Do Not Read This: Diego Cagahastian from Opinyon
Do Not Read This

PBBM meets with envoys

Jun 13, 2022, 1:17 AM
Diego S. Cagahastian

Diego S. Cagahastian

Columnist

THIS week has been a busy one for President-elect Ferdinand "Bongbong" Marcos Jr. because aside from interviewing prospective members of his cabinet, he scheduled and fulfilled a series of meetings with ambassadors and representatives of international bodies.

These courtesy calls may take up a big part of Bongbong's day at his erstwhile campaign headquarters in Mandaluyong City, but they are important.

First, these meetings are a testimony on how the international community is reacting to the recent Philippine presidential elections, the results of which are still being maligned and doubted by the Kakampink cabal. Envoys from Europe, the United States, China, and Asia have been making calls on Marcos, each one wanting to hear him say that friendship and cooperation efforts will stay, if not strengthened.

European envoys were most visible in Mandaluyong the past days. Last Friday, June 10, the President-elect met with five ambassadors.

They were Ambassador Gustavo Gonzales, United Nations (UN) Representative to the Philippines; Ambassador Annika Thunborg of Sweden; Ambassador Charles Brown of the Holy See; Ambassador William Carlos of Ireland; and Ambassador Alain Gaschen of the Swiss Confederation.
The meetings took place from 9 a.m. to 12 noon.

Last Tuesday, ambassadors from Spain, Germany, and Morocco visited Marcos and on Thursday, the President-elect held a meeting with United States Deputy Secretary of State Wendy Sherman.

Of course, PBBM has had several meetings with Chinese ambassador Huang Xilian, the latest being at the celebration of the Filipino-Chinese Friendship Day on June 9. It was also the 47th anniversary of the establishment of the Philippine-China diplomatic relations.

In their meetings, UN Ambassador Gustavo Gonzales and Ambassador Annika Thunborg of Sweden were both assured by Marcos that under his administration, the Philippines will respect human rights and adhere to international law, aside from pursuing an open friendship with all nations.

This is the same message that PBBM had with Wendy Sherman, who by now has relayed to US President Joe Biden that the new Philippine leader will pursue an even closer relations with the US, marked with a review of all economic and defense agreements with the United States, starting with the 1951 Mutual Defense Treaty.

With regard to China, Marcos has reiterated that the nation will continue with President Duterte's independent foreign policy.
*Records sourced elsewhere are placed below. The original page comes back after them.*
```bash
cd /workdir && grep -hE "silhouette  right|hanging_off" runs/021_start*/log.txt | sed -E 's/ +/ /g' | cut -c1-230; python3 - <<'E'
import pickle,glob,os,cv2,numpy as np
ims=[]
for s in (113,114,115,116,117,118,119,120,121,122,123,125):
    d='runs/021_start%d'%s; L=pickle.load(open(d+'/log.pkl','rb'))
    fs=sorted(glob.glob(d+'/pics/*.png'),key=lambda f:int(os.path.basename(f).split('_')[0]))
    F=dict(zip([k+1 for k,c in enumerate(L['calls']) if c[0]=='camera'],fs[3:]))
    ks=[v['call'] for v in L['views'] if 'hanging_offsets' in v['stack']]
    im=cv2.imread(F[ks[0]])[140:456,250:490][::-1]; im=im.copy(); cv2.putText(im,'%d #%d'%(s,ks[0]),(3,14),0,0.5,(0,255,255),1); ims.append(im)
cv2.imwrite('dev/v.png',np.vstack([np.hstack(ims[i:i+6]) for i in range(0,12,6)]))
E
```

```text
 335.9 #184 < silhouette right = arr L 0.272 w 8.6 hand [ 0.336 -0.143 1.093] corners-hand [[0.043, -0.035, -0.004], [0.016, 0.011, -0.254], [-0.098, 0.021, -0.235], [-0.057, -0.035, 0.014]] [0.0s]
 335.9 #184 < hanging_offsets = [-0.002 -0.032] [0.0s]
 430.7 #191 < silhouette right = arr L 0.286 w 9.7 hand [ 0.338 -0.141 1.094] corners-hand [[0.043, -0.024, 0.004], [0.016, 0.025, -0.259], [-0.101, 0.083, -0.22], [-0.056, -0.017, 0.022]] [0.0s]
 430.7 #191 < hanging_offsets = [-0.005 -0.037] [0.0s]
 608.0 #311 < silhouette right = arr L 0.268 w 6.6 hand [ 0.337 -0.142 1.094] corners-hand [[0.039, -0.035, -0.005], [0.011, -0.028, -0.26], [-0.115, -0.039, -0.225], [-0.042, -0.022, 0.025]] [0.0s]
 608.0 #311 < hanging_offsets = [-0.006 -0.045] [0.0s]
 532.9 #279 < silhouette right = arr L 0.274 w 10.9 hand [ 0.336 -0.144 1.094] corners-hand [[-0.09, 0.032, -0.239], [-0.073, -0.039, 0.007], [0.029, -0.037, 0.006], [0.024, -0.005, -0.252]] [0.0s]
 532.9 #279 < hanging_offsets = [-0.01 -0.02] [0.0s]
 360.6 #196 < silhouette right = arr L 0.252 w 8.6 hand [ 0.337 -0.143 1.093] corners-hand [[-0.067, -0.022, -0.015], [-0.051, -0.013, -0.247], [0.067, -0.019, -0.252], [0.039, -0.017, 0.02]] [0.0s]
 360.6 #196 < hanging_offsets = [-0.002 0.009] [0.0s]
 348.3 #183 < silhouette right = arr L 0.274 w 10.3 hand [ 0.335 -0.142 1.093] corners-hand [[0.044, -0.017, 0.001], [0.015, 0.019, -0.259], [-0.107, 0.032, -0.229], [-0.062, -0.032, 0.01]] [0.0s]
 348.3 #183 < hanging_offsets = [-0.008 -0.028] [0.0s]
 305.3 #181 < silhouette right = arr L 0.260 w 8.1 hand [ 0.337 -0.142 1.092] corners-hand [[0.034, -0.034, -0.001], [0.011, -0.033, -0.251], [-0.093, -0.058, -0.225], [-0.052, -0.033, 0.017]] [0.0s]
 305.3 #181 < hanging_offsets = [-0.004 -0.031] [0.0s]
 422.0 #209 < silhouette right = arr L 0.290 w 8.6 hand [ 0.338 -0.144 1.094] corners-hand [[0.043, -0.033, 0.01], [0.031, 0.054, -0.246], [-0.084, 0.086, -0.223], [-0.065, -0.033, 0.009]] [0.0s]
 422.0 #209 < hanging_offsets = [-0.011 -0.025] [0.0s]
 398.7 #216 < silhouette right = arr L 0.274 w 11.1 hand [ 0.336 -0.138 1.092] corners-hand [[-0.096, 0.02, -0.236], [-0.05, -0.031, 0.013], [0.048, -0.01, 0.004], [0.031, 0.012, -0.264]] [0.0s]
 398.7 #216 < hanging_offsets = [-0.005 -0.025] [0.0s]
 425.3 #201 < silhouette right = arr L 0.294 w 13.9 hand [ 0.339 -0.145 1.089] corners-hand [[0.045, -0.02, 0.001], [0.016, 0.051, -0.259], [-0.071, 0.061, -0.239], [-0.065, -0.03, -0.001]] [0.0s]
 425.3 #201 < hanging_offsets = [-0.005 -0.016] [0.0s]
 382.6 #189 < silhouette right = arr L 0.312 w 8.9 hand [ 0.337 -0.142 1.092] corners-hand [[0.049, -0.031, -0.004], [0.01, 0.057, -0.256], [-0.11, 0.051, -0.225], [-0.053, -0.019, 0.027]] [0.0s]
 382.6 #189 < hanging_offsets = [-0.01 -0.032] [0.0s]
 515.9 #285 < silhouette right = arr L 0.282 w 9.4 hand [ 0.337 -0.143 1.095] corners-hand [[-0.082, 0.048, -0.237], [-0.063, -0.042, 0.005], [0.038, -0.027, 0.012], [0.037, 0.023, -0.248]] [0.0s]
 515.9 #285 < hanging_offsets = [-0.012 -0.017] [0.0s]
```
Marcos assured that China will be the country's strongest partner in this part of the world, but will not give an inch when sovereignty over any Philippine land is at stake. This should be the underlying principle in what incoming National Security Adviser Clarita Carlos elucidates as "critical engagement" with China.

Just like his father, President Ferdinand Marcos, and his immediate predecessor, President Duterte, Marcos is very versed with world history and geopolitical issues, especially because he grew up with a father who was adept at international goings- on and himself proficient in diplomacy.